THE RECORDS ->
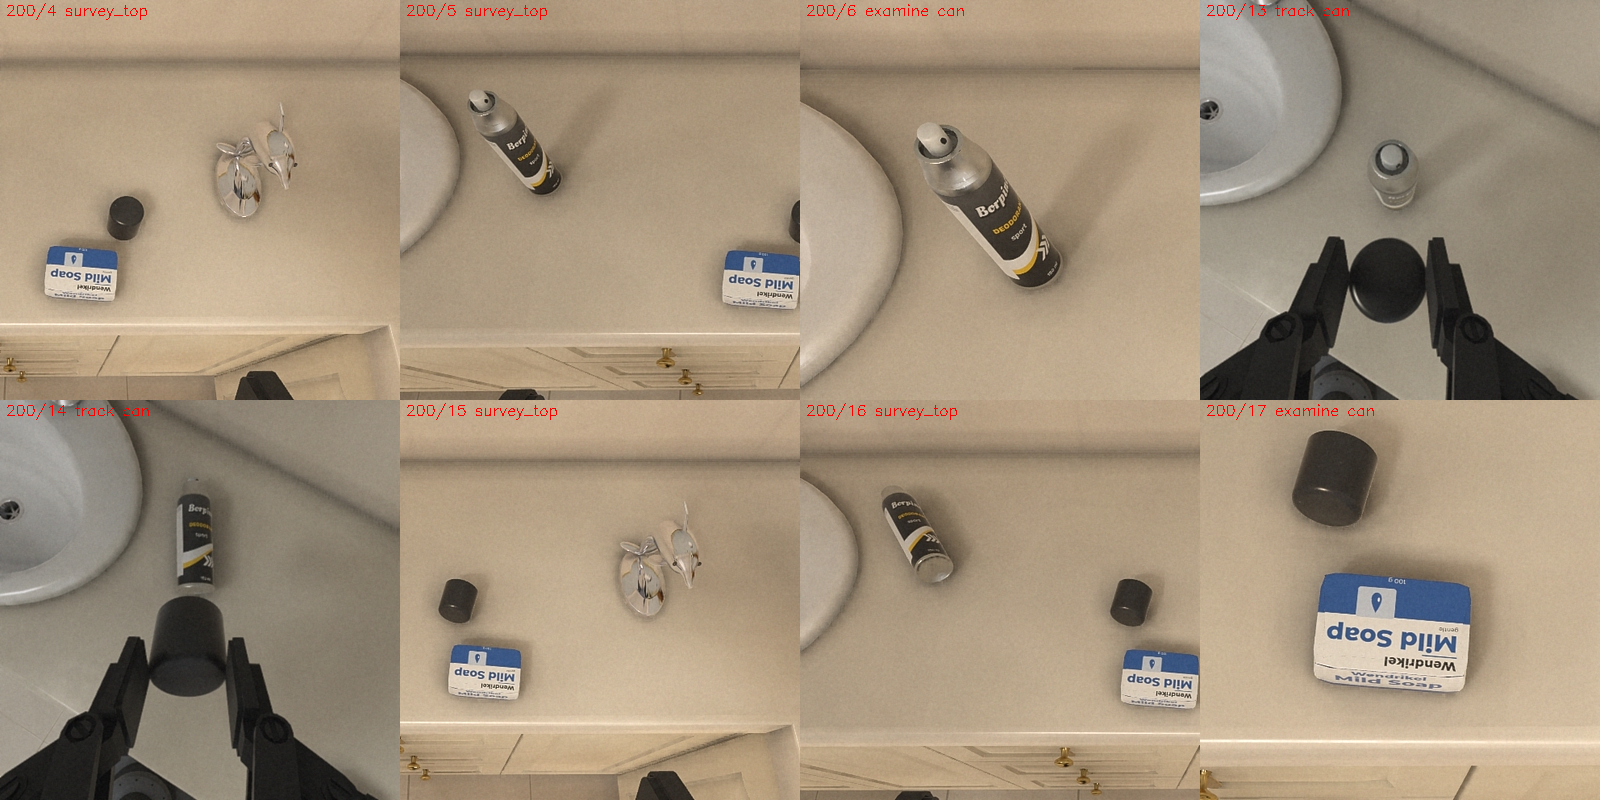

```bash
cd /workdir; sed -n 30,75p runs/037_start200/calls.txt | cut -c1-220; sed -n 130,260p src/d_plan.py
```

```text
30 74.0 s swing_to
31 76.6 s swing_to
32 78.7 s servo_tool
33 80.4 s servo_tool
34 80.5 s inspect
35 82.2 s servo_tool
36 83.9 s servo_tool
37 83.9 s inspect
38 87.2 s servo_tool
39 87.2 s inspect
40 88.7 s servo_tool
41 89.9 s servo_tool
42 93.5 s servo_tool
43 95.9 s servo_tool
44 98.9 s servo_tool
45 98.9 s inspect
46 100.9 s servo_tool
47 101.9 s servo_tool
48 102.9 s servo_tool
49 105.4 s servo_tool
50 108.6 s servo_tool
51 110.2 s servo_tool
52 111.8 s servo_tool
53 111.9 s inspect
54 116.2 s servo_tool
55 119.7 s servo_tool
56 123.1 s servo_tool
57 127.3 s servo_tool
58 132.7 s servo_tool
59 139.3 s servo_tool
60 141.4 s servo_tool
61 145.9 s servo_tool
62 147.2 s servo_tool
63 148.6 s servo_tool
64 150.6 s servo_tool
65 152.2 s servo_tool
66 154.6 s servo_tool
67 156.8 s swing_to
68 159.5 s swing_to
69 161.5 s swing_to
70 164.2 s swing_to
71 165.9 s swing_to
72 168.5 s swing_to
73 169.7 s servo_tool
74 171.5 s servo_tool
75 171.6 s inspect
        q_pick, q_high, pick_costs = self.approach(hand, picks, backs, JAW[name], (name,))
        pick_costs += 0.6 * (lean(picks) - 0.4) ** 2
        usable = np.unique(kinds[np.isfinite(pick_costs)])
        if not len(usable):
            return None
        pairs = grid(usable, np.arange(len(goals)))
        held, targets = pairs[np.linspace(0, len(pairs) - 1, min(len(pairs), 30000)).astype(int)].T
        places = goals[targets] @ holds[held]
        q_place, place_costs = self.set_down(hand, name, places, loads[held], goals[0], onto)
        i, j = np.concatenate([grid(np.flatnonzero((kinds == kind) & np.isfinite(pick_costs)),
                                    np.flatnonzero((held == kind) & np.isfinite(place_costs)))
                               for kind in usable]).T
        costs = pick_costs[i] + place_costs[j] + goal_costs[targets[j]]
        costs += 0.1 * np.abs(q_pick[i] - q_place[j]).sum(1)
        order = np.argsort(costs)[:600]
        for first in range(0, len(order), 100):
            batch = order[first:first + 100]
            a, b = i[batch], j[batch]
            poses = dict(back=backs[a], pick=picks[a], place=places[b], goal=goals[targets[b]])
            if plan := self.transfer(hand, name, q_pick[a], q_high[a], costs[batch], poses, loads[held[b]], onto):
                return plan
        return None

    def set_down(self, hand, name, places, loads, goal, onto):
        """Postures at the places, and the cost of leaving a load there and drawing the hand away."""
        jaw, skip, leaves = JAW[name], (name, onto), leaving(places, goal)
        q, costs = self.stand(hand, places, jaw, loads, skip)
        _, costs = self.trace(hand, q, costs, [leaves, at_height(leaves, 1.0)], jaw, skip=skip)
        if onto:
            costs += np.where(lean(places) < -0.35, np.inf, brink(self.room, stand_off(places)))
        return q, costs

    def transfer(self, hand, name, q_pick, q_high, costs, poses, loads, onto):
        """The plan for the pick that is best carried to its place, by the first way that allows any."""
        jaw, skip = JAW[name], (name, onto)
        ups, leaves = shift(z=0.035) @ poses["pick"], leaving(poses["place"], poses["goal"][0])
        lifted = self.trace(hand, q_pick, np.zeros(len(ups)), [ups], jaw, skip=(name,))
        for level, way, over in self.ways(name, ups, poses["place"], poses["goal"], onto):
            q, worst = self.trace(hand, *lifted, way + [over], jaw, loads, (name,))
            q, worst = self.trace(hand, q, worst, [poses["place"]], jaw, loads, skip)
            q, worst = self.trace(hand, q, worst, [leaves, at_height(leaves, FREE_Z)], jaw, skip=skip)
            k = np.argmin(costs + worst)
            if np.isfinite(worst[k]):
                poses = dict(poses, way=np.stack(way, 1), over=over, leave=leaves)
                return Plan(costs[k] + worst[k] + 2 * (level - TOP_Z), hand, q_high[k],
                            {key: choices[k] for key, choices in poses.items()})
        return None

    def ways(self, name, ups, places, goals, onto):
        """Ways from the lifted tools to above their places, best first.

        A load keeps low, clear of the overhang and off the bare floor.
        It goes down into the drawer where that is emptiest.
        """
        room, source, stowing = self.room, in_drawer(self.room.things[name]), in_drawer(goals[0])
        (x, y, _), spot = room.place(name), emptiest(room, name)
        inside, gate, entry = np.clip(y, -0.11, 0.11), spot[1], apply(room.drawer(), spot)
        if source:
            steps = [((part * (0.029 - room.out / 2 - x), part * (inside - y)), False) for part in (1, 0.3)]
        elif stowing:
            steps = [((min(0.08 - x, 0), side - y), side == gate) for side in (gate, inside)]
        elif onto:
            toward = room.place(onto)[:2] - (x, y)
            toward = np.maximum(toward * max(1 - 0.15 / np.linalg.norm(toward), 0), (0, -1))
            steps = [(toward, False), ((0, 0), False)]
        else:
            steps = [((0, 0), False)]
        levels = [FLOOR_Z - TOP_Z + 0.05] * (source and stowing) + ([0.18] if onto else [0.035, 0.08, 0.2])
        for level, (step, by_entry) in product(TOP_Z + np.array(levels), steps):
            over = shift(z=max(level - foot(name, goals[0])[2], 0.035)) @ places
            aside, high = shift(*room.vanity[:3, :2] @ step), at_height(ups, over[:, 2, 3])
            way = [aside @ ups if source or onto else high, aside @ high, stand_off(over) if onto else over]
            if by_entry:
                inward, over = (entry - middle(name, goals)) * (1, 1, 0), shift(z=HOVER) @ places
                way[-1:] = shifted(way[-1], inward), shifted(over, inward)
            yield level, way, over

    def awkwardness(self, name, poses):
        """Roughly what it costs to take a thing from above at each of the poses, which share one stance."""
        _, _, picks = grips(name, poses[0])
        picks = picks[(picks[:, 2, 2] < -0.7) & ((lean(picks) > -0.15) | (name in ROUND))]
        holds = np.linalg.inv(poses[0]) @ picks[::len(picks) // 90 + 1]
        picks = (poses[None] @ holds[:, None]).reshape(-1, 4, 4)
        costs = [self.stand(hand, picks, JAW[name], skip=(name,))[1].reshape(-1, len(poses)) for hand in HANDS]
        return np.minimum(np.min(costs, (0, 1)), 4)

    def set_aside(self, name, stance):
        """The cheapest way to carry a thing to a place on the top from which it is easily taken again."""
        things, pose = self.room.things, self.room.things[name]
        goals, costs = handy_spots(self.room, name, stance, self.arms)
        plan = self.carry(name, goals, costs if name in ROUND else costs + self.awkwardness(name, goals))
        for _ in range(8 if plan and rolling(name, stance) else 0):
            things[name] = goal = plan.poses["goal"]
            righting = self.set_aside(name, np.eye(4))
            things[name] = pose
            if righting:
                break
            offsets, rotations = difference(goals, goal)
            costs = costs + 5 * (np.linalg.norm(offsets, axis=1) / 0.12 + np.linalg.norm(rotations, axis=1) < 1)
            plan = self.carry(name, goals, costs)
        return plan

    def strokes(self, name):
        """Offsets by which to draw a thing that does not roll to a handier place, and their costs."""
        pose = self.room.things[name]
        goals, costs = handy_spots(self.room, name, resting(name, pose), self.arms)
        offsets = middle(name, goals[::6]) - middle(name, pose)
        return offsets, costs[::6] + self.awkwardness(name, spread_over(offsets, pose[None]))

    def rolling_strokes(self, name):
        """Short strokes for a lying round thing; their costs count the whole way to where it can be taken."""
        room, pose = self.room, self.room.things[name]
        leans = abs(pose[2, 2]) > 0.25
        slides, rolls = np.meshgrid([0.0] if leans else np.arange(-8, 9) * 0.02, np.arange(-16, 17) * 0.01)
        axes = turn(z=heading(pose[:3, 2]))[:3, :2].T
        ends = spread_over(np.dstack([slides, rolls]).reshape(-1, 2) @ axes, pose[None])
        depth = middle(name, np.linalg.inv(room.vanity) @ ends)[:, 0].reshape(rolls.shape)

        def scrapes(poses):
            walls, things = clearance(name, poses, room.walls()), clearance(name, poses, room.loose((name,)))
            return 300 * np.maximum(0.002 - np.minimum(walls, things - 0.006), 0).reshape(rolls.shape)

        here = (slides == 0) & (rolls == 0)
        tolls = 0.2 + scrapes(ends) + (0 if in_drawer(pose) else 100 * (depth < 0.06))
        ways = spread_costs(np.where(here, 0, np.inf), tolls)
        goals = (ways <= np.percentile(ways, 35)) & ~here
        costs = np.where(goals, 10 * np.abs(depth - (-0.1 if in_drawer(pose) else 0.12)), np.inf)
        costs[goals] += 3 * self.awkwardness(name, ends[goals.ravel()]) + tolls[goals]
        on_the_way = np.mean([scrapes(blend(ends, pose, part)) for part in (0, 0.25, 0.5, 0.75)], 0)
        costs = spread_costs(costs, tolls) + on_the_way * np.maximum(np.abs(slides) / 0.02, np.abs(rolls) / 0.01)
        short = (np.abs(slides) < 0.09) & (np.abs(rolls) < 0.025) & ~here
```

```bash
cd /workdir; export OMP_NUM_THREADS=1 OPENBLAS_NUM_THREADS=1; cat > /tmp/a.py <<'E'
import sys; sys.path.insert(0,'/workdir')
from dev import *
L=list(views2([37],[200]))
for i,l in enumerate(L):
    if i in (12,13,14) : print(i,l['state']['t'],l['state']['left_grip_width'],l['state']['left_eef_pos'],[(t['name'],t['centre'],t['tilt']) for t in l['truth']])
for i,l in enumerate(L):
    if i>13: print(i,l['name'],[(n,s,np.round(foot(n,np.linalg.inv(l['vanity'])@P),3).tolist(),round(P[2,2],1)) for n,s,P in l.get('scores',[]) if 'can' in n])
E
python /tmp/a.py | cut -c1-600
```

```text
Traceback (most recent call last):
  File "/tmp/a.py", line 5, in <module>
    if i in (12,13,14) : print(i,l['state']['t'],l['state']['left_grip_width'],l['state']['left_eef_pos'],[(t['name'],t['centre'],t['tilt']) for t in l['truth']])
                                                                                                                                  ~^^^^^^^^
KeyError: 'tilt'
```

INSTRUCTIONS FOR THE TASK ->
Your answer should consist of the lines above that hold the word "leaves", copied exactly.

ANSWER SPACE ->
        jaw, skip, leaves = JAW[name], (name, onto), leaving(places, goal)
        _, costs = self.trace(hand, q, costs, [leaves, at_height(leaves, 1.0)], jaw, skip=skip)
        ups, leaves = shift(z=0.035) @ poses["pick"], leaving(poses["place"], poses["goal"][0])
            q, worst = self.trace(hand, q, worst, [leaves, at_height(leaves, FREE_Z)], jaw, skip=skip)
                poses = dict(poses, way=np.stack(way, 1), over=over, leave=leaves)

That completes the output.